One need only follow the news media these days to find something to be upset about. Nothing new, that’s always been the case, fear and anger are the gateways to the public’s attention. It worked in the days of Benjamin Franklin and it works in the information age as never before. The problem that often arises is the absence of good news, or worse the transference of bad news into good news. But the intent is to get a click, and that’s all that really matters, right?
After last weeks favorable earnings outcomes for Nvidia (NVDA) the strong finish into the weekend was met with two options of concern. The first was technical as the various momentum indicators that track the broad indexes began to rise into overbought territory again. The second was the continuing narrative on the coronavirus from how hiding the facts is the norm, to the possibility of a governmental lab as the responsible source.
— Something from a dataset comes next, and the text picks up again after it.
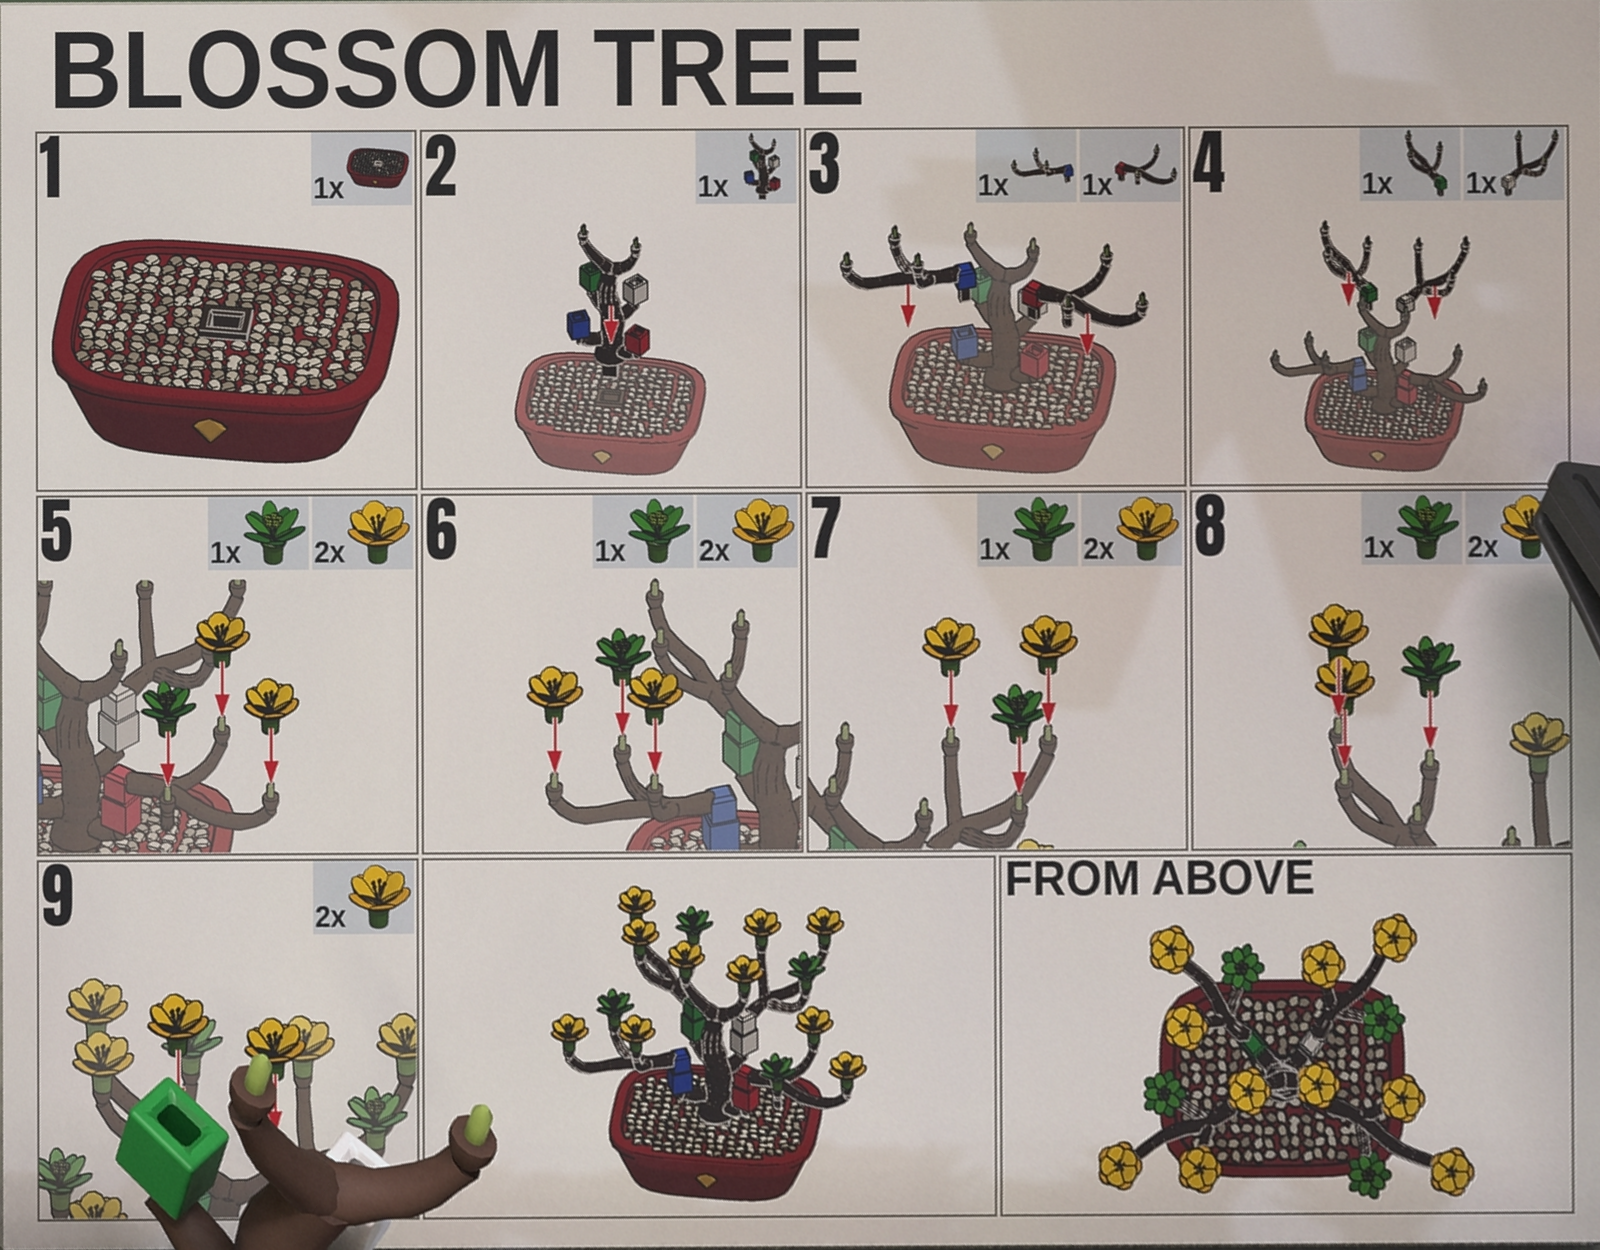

Then, Apple (APPL) pre announced the next quarter to alert that “demand for our products in China has been affected”. Needless to say, coming into this week the stock was down around 2% which seemed a somewhat tepid response. Not surprising that the market seemed to appreciate the heads up since the next day the stock traded up helping the S&P500 reach a new historic high. In a technically overbought environment volatility like this is typical as further implied by many of the biggest moves in the stock market coming from very speculative stocks, usually a sign that investors are running out of ways to take risk, and a good time for the market to pause.
At the same time news started to emerge that the spread of the virus appeared to be slowing down, some modestly promising economic data was coming out of Europe and US economic data continued to show steady growth. Today the Leading Economic Indicator Index (LEI) came in at a strong .8% and alleviating the potential of a recession that was still implied by the previous three months. Beginning last week Retail Sales increased to a 4.4% year over year growth rate, and yesterday although Housing Starts was down -3.8%, it was much less than the expected -11.7% and continues to remain steady. Permits for new homes were up 9.2%, the most in a month since 2017 and the strongest in around ten years. An interesting note permit applications are another sign that manufacturing may continue its growth as indicated by last month’s ISM data. This week the Producer Price Indicator (Inflation) was up .5% taking the year over year inflation rate to 2.1%. Also, this week the Philly Fed Index, a survey of manufacturing in the Philadelphia federal reserve bank district grew, including New Orders, to its highest level in three years.
In my opinion some of this activity is due to tremendous stagnation of the manufacturing sector of the economy over the past decade, due in part to correlating stagnation in European economic growth, but also pauses in activity due to trade issues and the reallocation of resources coming from the current administration. Going forward, while it is increasing consumer demand that is driving nearly all western economies, the improvement in the manufacturing is another positive for global growth. With the possible exception of the emerging markets impacted by the coronavirus.
In the past week, led by the current administration and intervened by the past administration the battle raged for who is responsible for the current state of economic growth. The election scenario continues to intrigue as it became clear recently that a new entrant into the presidential race is appearing to literally buy into the lead. On top all that the Oscars continued their trend of social bravado, coronavirus news continues to confuse more than inform and yesterday’s debates underscored the challenge that politicians are facing in trying to convince the public that they should be angry when by most measures, they already are. The point is these situations can be used as measures of economic health as much as any government collected data. And given that mannerisms that include arrogance and narcissism are a frequent outgrowth of wealth and celebrity, today may seem more widely practiced than usual. In my opinion, this the opposite of “irrational exuberance” and can be interpreted as an indication of excess free time, excess discretional spending, excess return on risk, and excess regret. Sound indicators that the steady current economy is as the government departmental data suggests. And as the Consumer expectations rise with declining unemployment trends, the external events have a softer impact on Consumer comfort. This is why volatility is up, overbought markets are better not ignored and as the domestic and global “socioeconomic” picture becomes clearer, so to will the reason for the capital markets to respond favorably.